Betty rompió a llorar. Fue hasta la puerta. Salió dando un portazo. Philippe y Eddy la siguieron. Su salida fue mucho más decente. Ellos siempre fueron muy decentes. Los
conocí el mismo día que conocí a Jenny, en una vulgar fiesta de disfraces. Los tres iban vestidos de escupida. El disfraz de escupida consistía en una sábana que los tapaba por completo. Se subían en cualquier silla y saltaban al suelo. Se acostaban en el suelo. Entraron al grupo hacía un año más o menos. Juntos éramos como el ideal humano, la perfección inconquistable individualmente.
Charles dormía. Jenny era tremenda cama.

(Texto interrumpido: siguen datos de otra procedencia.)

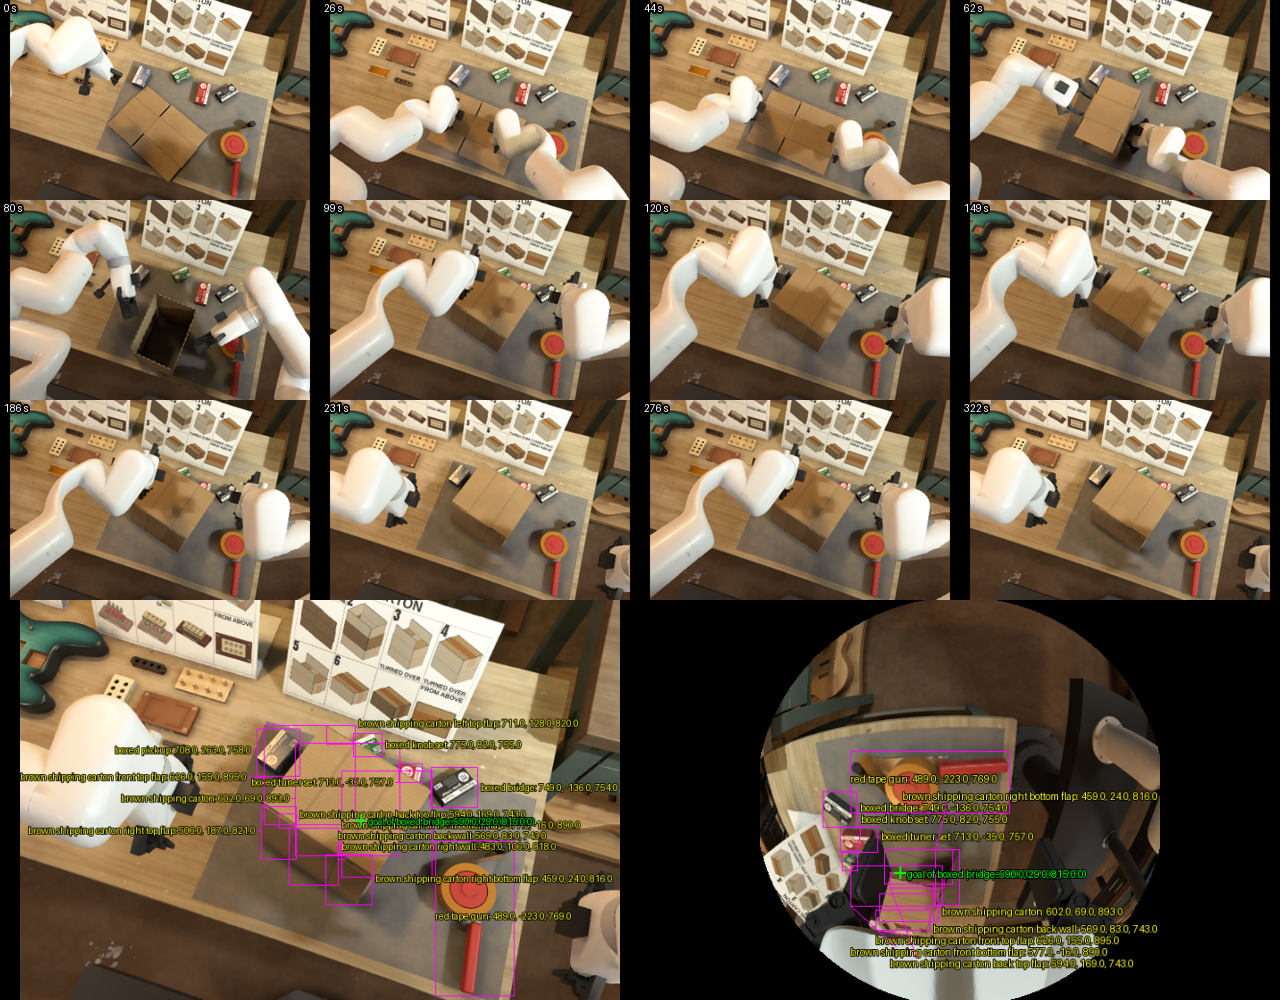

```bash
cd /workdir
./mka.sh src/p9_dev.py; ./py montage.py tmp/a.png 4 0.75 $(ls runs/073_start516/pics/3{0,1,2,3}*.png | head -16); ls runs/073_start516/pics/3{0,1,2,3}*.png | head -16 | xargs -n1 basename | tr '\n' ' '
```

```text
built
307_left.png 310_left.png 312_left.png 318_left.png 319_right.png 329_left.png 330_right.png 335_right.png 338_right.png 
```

Fuimos novios durante tres meses. Me sorprendió en el lecho con Charles, al lado de Philippe y Eddy. Sólo faltan Betty y
tú para completar la diversión, dijo Eddy y sus palabras sonaron estúpidas. Estábamos tan drogados que rompimos a reír. Jenny no dijo nada. Se desvistió y compartió
el lecho con nosotros. No quiso drogarse. Charles era una máquina sexual que no necesitaba monedas para activarse. Charles dormía incómodo. Lo besé en los labios y salí.
Encendí un cigarro. Betty tenía razón.
El grupo fue lo mejor que pudo pasarnos a todos. Éramos unos marginados de mierda que buscaban salvarse de alguna manera. Éramos seis crisantemos en un búcaro
de barro encima de cualquier refrigerador Westinghouse antiguo. Éramos nada. Hacía frío. Boté el cigarro.